Endro Polido, redattore del National Geographic, vive nel suo eremo a Narbolia. Sognatore di una vita sostenibile, l'ha realizzata partendo dalla sua bio-casa. Un meraviglioso ufo ecologico interrato sulle colline del Sinis. di LORENZO PAOLINI - LEGGI L'ARTICOLO COMPLETO IN EDICOLA SU L'UNIONE SARDA
Potenza dei lupini. Sapeva che i limoni nell'argilla faticano. E poi il vento soffia forte, l'acqua del pozzo è ferrosa. Però voleva, fortissimamente voleva, che l'albero resistesse. «A un certo punto mi sono venute in mente le terrazze delle Cinque Terre. Mia nonna cinquant'anni fa aveva veri e propri agrumeti appesi sulla montagna. Nel solco intorno alla pianta, era pieno di lupini». Endro Polido la considera una visione. Così ha recuperato i legumi, li ha messi in ammollo, poi vai col frullatore a immersione e diversi mucchietti sono stati interrati intorno alla pianta. La scienza può dire se c'è correlazione causa-effetto. Di certo il limone risanato oggi è un trionfo di frutti e foglie verdi. La celebrazione più autentica della giornata della terra (ieri). Il traduttore del National Geographic tira un sospirone di sollievo mentre la vegetazione, letteralmente, esplode. Qualche coordinata geografica: collina alle spalle di Narbolia, davanti una vista che va da Capo Frasca allo stagno di Cabras fino allo specchio di sale di Sal'e porcus alla pineta di Is Arenas. Quando una quindicina d'anni fa questo veneto di Rovigo, cresciuto a La Spezia ed emigrato a Los Angeles, ha eletto domicilio quassù, aveva capito tutto. Col sole di aprile, lo scorcio è imbarazzante. Ma anche sotto la pioggia scrosciante, dietro i vetri del giardino all'inglese, non dev'essere poi malaccio.
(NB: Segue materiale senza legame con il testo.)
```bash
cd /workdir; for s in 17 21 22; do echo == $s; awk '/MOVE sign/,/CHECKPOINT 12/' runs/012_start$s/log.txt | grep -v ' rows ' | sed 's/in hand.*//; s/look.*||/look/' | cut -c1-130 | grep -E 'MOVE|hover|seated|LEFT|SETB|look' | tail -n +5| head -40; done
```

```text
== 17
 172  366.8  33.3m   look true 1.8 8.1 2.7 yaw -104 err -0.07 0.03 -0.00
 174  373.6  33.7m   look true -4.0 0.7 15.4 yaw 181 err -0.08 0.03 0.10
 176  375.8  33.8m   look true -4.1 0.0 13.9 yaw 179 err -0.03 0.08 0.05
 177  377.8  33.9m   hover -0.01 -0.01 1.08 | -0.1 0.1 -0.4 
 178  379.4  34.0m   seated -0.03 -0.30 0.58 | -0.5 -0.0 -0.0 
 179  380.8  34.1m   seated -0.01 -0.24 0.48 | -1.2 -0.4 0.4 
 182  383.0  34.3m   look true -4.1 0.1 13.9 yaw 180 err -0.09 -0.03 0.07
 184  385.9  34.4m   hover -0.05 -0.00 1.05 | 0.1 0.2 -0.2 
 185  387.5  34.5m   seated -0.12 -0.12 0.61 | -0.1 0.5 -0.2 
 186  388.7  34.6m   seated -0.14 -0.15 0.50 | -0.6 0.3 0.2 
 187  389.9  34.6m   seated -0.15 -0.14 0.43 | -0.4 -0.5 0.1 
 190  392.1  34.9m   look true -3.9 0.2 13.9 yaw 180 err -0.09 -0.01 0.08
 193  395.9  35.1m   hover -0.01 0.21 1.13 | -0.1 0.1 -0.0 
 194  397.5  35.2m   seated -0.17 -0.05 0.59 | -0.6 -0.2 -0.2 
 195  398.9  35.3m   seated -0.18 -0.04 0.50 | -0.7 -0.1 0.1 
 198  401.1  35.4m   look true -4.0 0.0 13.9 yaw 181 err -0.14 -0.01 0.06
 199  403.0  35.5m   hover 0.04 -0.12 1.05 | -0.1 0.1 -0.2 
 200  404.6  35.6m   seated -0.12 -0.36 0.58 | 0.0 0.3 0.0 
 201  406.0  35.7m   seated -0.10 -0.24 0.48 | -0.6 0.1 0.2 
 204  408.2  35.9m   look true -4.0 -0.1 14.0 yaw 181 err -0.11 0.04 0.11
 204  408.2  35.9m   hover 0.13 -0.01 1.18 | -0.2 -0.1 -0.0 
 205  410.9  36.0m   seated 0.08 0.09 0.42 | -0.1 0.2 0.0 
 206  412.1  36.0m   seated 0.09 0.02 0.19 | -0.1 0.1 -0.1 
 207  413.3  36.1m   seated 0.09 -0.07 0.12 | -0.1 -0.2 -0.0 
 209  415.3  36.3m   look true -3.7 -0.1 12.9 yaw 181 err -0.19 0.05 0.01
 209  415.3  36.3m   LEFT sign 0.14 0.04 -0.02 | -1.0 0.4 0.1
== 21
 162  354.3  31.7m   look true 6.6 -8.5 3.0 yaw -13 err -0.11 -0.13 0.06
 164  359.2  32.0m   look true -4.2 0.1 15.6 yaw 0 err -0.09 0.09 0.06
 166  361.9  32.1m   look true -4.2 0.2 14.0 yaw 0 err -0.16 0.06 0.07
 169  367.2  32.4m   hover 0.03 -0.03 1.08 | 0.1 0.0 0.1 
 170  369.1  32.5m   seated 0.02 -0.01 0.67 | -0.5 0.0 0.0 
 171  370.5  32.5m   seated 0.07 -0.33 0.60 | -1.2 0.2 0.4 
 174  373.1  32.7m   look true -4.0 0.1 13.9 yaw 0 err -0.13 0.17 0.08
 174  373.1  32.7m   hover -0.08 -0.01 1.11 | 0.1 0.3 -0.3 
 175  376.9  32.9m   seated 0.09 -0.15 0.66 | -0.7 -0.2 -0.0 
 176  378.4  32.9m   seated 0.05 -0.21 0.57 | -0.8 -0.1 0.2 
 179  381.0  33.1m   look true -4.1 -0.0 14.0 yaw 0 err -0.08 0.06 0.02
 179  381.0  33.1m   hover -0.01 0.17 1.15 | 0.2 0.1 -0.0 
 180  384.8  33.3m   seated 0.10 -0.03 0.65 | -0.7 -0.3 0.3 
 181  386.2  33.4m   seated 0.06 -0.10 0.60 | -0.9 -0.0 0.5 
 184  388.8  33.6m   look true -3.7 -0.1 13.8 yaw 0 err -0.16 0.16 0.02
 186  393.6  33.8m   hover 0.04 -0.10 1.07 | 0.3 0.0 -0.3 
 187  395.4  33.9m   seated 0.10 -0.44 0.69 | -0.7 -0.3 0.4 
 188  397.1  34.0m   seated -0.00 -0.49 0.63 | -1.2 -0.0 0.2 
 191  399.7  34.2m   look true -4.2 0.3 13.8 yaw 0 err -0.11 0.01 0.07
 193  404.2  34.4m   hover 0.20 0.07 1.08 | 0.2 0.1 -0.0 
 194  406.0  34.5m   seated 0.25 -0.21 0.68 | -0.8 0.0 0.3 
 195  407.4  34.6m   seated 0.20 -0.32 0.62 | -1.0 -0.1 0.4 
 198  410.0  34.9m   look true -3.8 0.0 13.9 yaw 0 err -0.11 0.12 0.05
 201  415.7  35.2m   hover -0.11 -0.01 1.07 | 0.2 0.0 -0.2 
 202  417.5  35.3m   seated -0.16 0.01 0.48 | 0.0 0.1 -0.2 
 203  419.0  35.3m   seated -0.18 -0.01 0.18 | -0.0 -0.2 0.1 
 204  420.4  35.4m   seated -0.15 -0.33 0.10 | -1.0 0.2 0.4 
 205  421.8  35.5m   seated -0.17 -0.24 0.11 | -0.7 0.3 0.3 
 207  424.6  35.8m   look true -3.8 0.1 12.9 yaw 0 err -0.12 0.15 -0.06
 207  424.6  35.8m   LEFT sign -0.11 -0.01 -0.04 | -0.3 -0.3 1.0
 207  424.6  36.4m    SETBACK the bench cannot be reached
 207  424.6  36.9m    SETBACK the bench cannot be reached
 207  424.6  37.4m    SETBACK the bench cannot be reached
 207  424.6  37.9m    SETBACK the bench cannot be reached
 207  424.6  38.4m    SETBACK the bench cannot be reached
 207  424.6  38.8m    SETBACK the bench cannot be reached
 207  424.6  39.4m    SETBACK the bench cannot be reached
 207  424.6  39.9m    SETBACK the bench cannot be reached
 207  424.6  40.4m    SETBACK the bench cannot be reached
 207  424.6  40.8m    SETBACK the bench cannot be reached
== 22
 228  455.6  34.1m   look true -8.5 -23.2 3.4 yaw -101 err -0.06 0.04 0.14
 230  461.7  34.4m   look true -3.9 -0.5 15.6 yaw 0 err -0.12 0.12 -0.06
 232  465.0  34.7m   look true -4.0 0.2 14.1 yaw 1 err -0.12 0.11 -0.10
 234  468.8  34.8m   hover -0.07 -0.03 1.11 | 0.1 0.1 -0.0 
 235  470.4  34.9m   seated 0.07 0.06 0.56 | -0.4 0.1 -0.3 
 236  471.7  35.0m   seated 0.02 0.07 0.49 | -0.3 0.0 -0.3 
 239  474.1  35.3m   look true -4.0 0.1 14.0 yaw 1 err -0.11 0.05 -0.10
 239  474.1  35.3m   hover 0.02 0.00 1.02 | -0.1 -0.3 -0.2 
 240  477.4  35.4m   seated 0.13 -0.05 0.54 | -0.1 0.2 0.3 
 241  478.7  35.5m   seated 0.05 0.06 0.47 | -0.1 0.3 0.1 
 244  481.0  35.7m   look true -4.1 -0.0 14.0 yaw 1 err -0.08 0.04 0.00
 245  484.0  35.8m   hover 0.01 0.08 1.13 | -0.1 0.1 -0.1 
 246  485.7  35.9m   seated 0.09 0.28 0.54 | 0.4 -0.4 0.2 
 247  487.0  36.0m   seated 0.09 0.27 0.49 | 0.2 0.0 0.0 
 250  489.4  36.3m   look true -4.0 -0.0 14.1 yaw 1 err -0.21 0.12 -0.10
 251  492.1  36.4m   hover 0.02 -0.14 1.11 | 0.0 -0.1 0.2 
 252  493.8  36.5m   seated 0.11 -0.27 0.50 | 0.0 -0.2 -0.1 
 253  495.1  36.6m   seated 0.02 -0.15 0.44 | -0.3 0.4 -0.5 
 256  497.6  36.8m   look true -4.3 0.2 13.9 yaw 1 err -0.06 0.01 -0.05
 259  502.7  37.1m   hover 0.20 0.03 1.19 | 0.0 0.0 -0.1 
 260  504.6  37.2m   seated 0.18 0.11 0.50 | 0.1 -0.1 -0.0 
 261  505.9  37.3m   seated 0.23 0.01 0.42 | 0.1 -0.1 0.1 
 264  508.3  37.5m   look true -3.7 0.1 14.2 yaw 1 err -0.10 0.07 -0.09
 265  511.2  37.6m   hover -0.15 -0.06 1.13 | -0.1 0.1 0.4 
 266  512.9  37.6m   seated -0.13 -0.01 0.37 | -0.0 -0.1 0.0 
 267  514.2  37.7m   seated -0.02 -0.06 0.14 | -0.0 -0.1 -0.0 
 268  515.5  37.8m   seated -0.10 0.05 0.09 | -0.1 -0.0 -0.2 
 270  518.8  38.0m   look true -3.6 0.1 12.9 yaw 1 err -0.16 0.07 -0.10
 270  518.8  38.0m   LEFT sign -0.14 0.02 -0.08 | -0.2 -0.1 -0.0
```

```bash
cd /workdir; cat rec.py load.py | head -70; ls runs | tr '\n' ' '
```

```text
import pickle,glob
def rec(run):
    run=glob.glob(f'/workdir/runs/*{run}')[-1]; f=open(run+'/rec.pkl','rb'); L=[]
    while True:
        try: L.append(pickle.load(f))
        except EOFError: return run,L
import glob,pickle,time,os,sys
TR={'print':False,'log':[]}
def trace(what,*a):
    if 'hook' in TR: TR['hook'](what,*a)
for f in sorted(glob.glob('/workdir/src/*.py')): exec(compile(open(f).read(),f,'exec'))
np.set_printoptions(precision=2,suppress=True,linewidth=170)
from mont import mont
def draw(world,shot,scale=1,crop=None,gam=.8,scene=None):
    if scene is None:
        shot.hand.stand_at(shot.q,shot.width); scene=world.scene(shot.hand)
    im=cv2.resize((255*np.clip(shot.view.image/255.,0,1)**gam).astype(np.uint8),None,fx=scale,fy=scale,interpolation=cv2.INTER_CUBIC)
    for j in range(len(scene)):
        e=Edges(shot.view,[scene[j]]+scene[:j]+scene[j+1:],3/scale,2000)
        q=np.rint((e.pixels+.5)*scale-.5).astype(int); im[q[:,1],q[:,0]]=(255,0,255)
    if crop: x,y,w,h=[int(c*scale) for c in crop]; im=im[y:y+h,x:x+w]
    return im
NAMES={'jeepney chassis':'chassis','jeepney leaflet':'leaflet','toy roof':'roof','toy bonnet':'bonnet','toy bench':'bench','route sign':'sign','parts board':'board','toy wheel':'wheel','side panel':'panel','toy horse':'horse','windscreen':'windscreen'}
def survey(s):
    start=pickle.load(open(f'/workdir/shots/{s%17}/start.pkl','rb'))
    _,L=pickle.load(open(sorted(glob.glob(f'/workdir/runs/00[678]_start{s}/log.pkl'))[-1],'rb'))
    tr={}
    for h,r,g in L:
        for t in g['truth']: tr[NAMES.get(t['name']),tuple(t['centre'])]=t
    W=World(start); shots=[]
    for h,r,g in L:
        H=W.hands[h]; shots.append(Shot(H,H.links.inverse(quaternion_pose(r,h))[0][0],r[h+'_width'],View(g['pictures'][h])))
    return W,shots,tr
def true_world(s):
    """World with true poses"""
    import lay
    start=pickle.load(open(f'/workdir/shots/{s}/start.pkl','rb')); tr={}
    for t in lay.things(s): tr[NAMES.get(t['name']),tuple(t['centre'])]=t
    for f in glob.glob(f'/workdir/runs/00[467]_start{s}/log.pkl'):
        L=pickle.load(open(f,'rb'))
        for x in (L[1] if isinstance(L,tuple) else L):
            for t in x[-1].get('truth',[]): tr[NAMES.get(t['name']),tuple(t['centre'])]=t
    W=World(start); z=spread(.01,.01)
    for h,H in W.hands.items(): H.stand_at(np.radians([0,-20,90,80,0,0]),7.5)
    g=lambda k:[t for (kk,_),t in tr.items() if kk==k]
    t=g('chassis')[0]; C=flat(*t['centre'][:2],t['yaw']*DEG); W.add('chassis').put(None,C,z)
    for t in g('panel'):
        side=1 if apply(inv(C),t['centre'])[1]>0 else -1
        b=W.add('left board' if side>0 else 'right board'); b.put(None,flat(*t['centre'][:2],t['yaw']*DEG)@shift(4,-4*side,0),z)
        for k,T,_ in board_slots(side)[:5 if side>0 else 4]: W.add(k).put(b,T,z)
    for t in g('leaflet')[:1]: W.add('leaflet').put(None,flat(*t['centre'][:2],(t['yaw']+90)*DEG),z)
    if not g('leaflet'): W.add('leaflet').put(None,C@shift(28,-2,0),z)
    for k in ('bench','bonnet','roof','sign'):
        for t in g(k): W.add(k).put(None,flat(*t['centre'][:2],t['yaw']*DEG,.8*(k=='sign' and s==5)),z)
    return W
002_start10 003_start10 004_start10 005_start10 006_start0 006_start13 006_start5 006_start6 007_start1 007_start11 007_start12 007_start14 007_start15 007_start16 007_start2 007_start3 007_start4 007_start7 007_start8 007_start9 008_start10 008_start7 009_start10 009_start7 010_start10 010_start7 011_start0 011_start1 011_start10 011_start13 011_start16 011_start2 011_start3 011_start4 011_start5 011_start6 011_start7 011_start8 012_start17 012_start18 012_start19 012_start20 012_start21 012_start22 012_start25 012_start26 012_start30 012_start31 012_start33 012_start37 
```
ABITARE ECO Da sotto si vede una virgola scura («purtroppo è cemento colorato, volevo fosse terra ma non è stato possibile») che si arrampica sulla collina fino a una sorta di ufo atterrato a metà costone. La casa. «Tutto il progetto è mio, anche se non avevo alcuna competenza. La cupola no. Ma ho dovuto cedere all'architetto che aveva tradotto i miei desideri su carta». Le pietre dello sbancamento ricoprono l'abitazione, una sorta di serra la protegge come una seconda pelle. Sul tetto germina ogni sorta di pianta, gramigna e malva, gerani e margherite. «L'hanno fotografata tante riviste alla voce bioarchitettura. Io non sapevo definire questa casa, biocasa?, ma ero certo di quel che volevo». Tutto ciò che viene in mente, fra gli optional di categoria ecologista-militante, c'è. Solare? Ovvio. Fotovoltaico? Pure. Recupero dell'acqua anche. Ogni stratagemma per il risparmio energetico, qualunque cura per non invadere il paesaggio. Ma l'uomo non è un fanatico cieco e vira dalla poesia alla prosa: «Queste tecnologie sono riservate a pochi. Tutto costa troppo, è bello pensare all'autosufficienza ma bisognerebbe dar modo alla gente di poterselo permettere. E oggi, mi spiace, non si può».